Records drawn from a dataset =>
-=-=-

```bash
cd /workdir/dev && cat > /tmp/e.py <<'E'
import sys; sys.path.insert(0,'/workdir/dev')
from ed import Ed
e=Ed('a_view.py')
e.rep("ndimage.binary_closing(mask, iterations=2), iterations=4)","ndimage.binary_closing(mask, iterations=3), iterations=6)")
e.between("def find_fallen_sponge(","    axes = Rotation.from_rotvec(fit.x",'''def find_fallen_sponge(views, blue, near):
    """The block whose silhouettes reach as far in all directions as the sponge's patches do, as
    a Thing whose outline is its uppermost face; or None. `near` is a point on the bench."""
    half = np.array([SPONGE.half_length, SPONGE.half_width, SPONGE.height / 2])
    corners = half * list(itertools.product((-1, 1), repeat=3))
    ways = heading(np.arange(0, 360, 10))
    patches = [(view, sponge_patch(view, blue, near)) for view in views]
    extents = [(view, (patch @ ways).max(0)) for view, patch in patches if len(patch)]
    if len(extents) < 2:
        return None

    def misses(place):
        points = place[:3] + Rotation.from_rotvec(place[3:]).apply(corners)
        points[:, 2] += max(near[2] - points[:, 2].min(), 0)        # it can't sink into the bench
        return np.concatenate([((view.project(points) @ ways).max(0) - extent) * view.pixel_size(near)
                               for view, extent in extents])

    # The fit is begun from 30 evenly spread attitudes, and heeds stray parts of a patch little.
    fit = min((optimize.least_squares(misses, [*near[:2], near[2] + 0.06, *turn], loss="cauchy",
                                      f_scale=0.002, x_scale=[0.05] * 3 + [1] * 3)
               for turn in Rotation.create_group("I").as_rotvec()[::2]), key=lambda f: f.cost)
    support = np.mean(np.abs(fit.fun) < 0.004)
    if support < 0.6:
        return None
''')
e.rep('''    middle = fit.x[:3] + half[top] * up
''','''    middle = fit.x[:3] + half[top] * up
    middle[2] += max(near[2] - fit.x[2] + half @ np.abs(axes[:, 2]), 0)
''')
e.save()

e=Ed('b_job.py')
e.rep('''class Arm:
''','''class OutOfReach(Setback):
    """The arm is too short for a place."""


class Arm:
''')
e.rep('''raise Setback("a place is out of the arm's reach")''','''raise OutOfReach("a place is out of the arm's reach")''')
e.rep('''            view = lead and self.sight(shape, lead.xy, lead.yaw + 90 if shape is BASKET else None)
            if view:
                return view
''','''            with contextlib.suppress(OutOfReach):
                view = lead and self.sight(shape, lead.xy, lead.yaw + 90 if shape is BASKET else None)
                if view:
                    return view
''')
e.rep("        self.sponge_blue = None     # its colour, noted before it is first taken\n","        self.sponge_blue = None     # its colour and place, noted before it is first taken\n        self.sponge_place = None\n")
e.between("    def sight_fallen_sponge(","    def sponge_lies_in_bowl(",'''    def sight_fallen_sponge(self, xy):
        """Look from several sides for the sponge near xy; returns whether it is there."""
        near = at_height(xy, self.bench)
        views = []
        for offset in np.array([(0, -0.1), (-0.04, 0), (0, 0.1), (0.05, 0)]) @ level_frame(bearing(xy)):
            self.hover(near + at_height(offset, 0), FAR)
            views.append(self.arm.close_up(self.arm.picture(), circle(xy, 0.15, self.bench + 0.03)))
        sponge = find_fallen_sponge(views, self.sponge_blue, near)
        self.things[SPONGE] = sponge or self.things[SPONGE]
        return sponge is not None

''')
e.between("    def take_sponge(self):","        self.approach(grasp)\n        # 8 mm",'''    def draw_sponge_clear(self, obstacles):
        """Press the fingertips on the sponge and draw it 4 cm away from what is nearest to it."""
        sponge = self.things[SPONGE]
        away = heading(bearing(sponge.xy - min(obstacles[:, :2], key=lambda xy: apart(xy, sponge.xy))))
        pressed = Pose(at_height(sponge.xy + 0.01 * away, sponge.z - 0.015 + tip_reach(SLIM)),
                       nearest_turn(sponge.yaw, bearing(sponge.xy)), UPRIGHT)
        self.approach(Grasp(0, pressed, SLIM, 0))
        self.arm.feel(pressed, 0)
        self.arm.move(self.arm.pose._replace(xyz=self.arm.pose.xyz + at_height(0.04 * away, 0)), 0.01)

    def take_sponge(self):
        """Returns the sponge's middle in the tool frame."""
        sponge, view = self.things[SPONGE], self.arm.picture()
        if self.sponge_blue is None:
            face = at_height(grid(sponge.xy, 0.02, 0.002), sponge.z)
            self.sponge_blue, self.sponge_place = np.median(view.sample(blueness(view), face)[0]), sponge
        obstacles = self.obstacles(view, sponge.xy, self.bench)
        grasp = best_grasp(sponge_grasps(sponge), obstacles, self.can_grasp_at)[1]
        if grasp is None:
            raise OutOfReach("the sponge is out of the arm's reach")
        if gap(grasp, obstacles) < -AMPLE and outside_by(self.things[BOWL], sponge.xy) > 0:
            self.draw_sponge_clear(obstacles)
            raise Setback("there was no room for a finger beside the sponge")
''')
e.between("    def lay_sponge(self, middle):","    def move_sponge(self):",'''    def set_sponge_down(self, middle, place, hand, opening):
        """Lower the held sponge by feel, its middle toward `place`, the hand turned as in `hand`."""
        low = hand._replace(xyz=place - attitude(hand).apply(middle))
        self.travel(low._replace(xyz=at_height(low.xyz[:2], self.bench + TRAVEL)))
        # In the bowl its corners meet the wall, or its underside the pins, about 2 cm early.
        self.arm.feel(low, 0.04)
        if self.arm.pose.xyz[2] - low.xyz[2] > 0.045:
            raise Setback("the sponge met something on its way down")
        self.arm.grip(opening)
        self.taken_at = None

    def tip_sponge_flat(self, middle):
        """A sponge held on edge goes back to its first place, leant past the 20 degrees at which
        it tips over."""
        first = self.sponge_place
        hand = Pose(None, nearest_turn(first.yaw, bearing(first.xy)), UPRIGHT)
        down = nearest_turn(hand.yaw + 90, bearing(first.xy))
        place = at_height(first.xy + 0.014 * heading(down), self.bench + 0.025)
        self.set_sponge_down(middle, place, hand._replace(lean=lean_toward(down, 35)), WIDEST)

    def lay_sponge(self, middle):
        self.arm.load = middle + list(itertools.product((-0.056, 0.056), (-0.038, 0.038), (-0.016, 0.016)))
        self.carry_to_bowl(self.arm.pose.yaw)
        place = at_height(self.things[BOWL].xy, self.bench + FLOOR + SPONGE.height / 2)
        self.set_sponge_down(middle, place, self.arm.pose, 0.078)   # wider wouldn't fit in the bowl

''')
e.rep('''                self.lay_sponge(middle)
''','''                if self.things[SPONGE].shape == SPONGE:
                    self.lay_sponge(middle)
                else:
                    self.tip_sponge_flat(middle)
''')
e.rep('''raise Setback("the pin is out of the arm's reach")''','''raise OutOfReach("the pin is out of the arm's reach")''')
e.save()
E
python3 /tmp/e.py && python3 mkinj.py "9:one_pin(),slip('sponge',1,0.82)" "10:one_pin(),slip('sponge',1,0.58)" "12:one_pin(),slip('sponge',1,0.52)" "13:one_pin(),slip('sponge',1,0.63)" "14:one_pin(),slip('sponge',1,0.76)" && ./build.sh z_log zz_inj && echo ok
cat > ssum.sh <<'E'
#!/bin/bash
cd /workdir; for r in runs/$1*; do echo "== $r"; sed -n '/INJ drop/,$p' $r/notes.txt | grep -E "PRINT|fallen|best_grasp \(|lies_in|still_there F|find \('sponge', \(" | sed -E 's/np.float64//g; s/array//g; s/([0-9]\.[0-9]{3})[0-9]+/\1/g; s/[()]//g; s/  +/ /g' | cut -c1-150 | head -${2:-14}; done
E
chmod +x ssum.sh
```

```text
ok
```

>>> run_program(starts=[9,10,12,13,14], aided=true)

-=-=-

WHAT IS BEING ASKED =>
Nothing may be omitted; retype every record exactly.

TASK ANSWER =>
```bash
cd /workdir/dev && cat > /tmp/e.py <<'E'
import sys; sys.path.insert(0,'/workdir/dev')
from ed import Ed
e=Ed('a_view.py')
e.rep("ndimage.binary_closing(mask, iterations=2), iterations=4)","ndimage.binary_closing(mask, iterations=3), iterations=6)")
e.between("def find_fallen_sponge(","    axes = Rotation.from_rotvec(fit.x",'''def find_fallen_sponge(views, blue, near):
    """The block whose silhouettes reach as far in all directions as the sponge's patches do, as
    a Thing whose outline is its uppermost face; or None. `near` is a point on the bench."""
    half = np.array([SPONGE.half_length, SPONGE.half_width, SPONGE.height / 2])
    corners = half * list(itertools.product((-1, 1), repeat=3))
    ways = heading(np.arange(0, 360, 10))
    patches = [(view, sponge_patch(view, blue, near)) for view in views]
    extents = [(view, (patch @ ways).max(0)) for view, patch in patches if len(patch)]
    if len(extents) < 2:
        return None

    def misses(place):
        points = place[:3] + Rotation.from_rotvec(place[3:]).apply(corners)
        points[:, 2] += max(near[2] - points[:, 2].min(), 0)        # it can't sink into the bench
        return np.concatenate([((view.project(points) @ ways).max(0) - extent) * view.pixel_size(near)
                               for view, extent in extents])

    # The fit is begun from 30 evenly spread attitudes, and heeds stray parts of a patch little.
    fit = min((optimize.least_squares(misses, [*near[:2], near[2] + 0.06, *turn], loss="cauchy",
                                      f_scale=0.002, x_scale=[0.05] * 3 + [1] * 3)
               for turn in Rotation.create_group("I").as_rotvec()[::2]), key=lambda f: f.cost)
    support = np.mean(np.abs(fit.fun) < 0.004)
    if support < 0.6:
        return None
''')
e.rep('''    middle = fit.x[:3] + half[top] * up
''','''    middle = fit.x[:3] + half[top] * up
    middle[2] += max(near[2] - fit.x[2] + half @ np.abs(axes[:, 2]), 0)
''')
e.save()

e=Ed('b_job.py')
e.rep('''class Arm:
''','''class OutOfReach(Setback):
    """The arm is too short for a place."""


class Arm:
''')
e.rep('''raise Setback("a place is out of the arm's reach")''','''raise OutOfReach("a place is out of the arm's reach")''')
e.rep('''            view = lead and self.sight(shape, lead.xy, lead.yaw + 90 if shape is BASKET else None)
            if view:
                return view
''','''            with contextlib.suppress(OutOfReach):
                view = lead and self.sight(shape, lead.xy, lead.yaw + 90 if shape is BASKET else None)
                if view:
                    return view
''')
e.rep("        self.sponge_blue = None     # its colour, noted before it is first taken\n","        self.sponge_blue = None     # its colour and place, noted before it is first taken\n        self.sponge_place = None\n")
e.between("    def sight_fallen_sponge(","    def sponge_lies_in_bowl(",'''    def sight_fallen_sponge(self, xy):
        """Look from several sides for the sponge near xy; returns whether it is there."""
        near = at_height(xy, self.bench)
        views = []
        for offset in np.array([(0, -0.1), (-0.04, 0), (0, 0.1), (0.05, 0)]) @ level_frame(bearing(xy)):
            self.hover(near + at_height(offset, 0), FAR)
            views.append(self.arm.close_up(self.arm.picture(), circle(xy, 0.15, self.bench + 0.03)))
        sponge = find_fallen_sponge(views, self.sponge_blue, near)
        self.things[SPONGE] = sponge or self.things[SPONGE]
        return sponge is not None

''')
e.between("    def take_sponge(self):","        self.approach(grasp)\n        # 8 mm",'''    def draw_sponge_clear(self, obstacles):
        """Press the fingertips on the sponge and draw it 4 cm away from what is nearest to it."""
        sponge = self.things[SPONGE]
        away = heading(bearing(sponge.xy - min(obstacles[:, :2], key=lambda xy: apart(xy, sponge.xy))))
        pressed = Pose(at_height(sponge.xy + 0.01 * away, sponge.z - 0.015 + tip_reach(SLIM)),
                       nearest_turn(sponge.yaw, bearing(sponge.xy)), UPRIGHT)
        self.approach(Grasp(0, pressed, SLIM, 0))
        self.arm.feel(pressed, 0)
        self.arm.move(self.arm.pose._replace(xyz=self.arm.pose.xyz + at_height(0.04 * away, 0)), 0.01)

    def take_sponge(self):
        """Returns the sponge's middle in the tool frame."""
        sponge, view = self.things[SPONGE], self.arm.picture()
        if self.sponge_blue is None:
            face = at_height(grid(sponge.xy, 0.02, 0.002), sponge.z)
            self.sponge_blue, self.sponge_place = np.median(view.sample(blueness(view), face)[0]), sponge
        obstacles = self.obstacles(view, sponge.xy, self.bench)
        grasp = best_grasp(sponge_grasps(sponge), obstacles, self.can_grasp_at)[1]
        if grasp is None:
            raise OutOfReach("the sponge is out of the arm's reach")
        if gap(grasp, obstacles) < -AMPLE and outside_by(self.things[BOWL], sponge.xy) > 0:
            self.draw_sponge_clear(obstacles)
            raise Setback("there was no room for a finger beside the sponge")
''')
e.between("    def lay_sponge(self, middle):","    def move_sponge(self):",'''    def set_sponge_down(self, middle, place, hand, opening):
        """Lower the held sponge by feel, its middle toward `place`, the hand turned as in `hand`."""
        low = hand._replace(xyz=place - attitude(hand).apply(middle))
        self.travel(low._replace(xyz=at_height(low.xyz[:2], self.bench + TRAVEL)))
        # In the bowl its corners meet the wall, or its underside the pins, about 2 cm early.
        self.arm.feel(low, 0.04)
        if self.arm.pose.xyz[2] - low.xyz[2] > 0.045:
            raise Setback("the sponge met something on its way down")
        self.arm.grip(opening)
        self.taken_at = None

    def tip_sponge_flat(self, middle):
        """A sponge held on edge goes back to its first place, leant past the 20 degrees at which
        it tips over."""
        first = self.sponge_place
        hand = Pose(None, nearest_turn(first.yaw, bearing(first.xy)), UPRIGHT)
        down = nearest_turn(hand.yaw + 90, bearing(first.xy))
        place = at_height(first.xy + 0.014 * heading(down), self.bench + 0.025)
        self.set_sponge_down(middle, place, hand._replace(lean=lean_toward(down, 35)), WIDEST)

    def lay_sponge(self, middle):
        self.arm.load = middle + list(itertools.product((-0.056, 0.056), (-0.038, 0.038), (-0.016, 0.016)))
        self.carry_to_bowl(self.arm.pose.yaw)
        place = at_height(self.things[BOWL].xy, self.bench + FLOOR + SPONGE.height / 2)
        self.set_sponge_down(middle, place, self.arm.pose, 0.078)   # wider wouldn't fit in the bowl

''')
e.rep('''                self.lay_sponge(middle)
''','''                if self.things[SPONGE].shape == SPONGE:
                    self.lay_sponge(middle)
                else:
                    self.tip_sponge_flat(middle)
''')
e.rep('''raise Setback("the pin is out of the arm's reach")''','''raise OutOfReach("the pin is out of the arm's reach")''')
e.save()
E
python3 /tmp/e.py && python3 mkinj.py "9:one_pin(),slip('sponge',1,0.82)" "10:one_pin(),slip('sponge',1,0.58)" "12:one_pin(),slip('sponge',1,0.52)" "13:one_pin(),slip('sponge',1,0.63)" "14:one_pin(),slip('sponge',1,0.76)" && ./build.sh z_log zz_inj && echo ok
cat > ssum.sh <<'E'
#!/bin/bash
cd /workdir; for r in runs/$1*; do echo "== $r"; sed -n '/INJ drop/,$p' $r/notes.txt | grep -E "PRINT|fallen|best_grasp \(|lies_in|still_there F|find \('sponge', \(" | sed -E 's/np.float64//g; s/array//g; s/([0-9]\.[0-9]{3})[0-9]+/\1/g; s/[()]//g; s/  +/ /g' | cut -c1-150 | head -${2:-14}; done
E
chmod +x ssum.sh
```

```text
ok
```

>>> run_program(starts=[9,10,12,13,14], aided=true)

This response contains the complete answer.